12. If the termination is due to a voluntary resignation, seek a resignation letter which states the employee’s reasons for resigning; draft a resignation letter for the employee to sign.
13. If the termination is involuntary, consider offering severance pay in exchange for a “release of liability” agreement.
Another option to consider is to have key employees sign employment agreements and include non-compete agreements along with other restrictive covenants.
14. Ask for a written release from your employee before giving any references to a possible future employer of the terminated employee. Have a written policy about this in your employee handbook.
15. Use a progressive discipline policy and be sure that it is applied to each employee in generally the same manner to avoid claims of discrimination. There may be instances where the employment circumstances would justify different treatment of your employees.
1 Notes
RESTRICTIVE COVENANTS
by Stephen P. Horner, Esq.
Question:
One of our former employees has downloaded our entire computer file and taken it with him just after we terminated him.

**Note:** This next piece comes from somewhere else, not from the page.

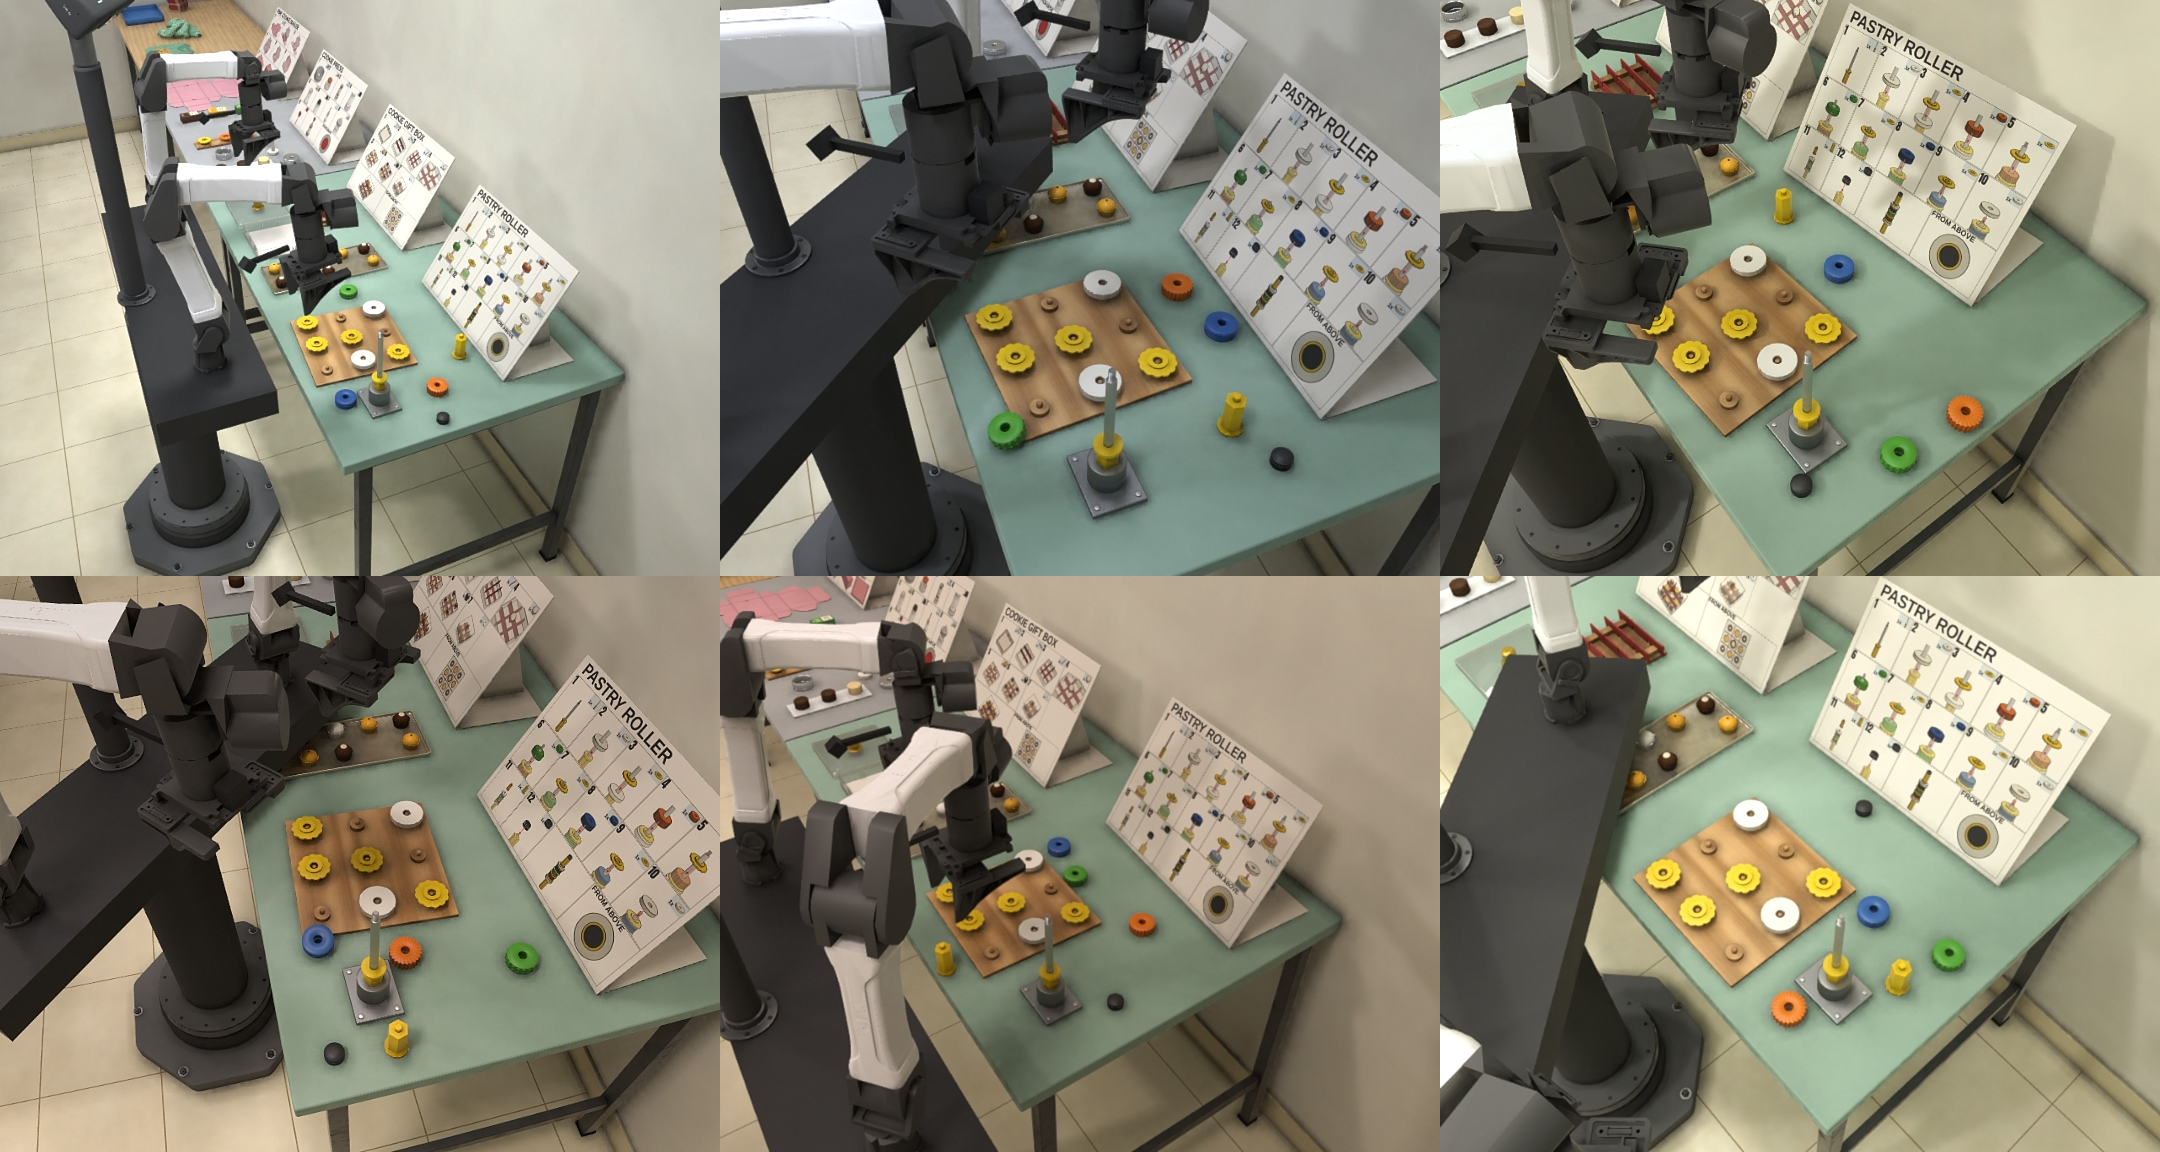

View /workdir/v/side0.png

He also is calling our potential clients and is “bad-mouthing” us to them.
Lastly, he is starting to work for our biggest competitor although he agreed not to work for a competitor for two years after he stopped working for us.
What can we do about this??
Peter P, Madison, CT
Response:
Presumably, your company did not offer your former employee a “separation agreement” which provided him/her with some severance pay in exchange for a full release of liability, non-disparagement, confidentiality provision, etc. For future discharges, I suggest that your company consider doing that so that the parting is more amicable. It appears that your former employee is trying to do as much harm as possible due to his having been terminated.
If the former employee did sign a separation agreement and he has violated its provisions by taking the above-described actions, you could file suit against him for having breached the agreement. A less aggressive step would be to have your attorney contact him with regard to his being sued if he doesn’t promptly cease and desist such actions.
With regard to his actions, it certainly appears that he has improperly stolen your computer information. If such information contained proprietary, confidential company information, such theft from a computer is a criminal violation in Connecticut.
In addition, such actions are most likely a violation of the Trade Secret Act.
If his “badmouthing” of the company to its clients is defamatory, that would likewise be a tort in Connecticut. In order to fully answer this question, what exactly was said to the company’s clients must be reviewed.
It would appear from your background information about the former employee that he either signed a non-compete agreement earlier in his employment or there was a non-compete provision in a severance agreement. In either event, if it prohibited him from competing with your company, then he has violated that agreement as well. It should be noted, however, that the courts in Connecticut (as well as in New York) are most reluctant to enforce non-compete agreements unless they are eminently reasonable and do not significantly impact on “freedom of enterprise”.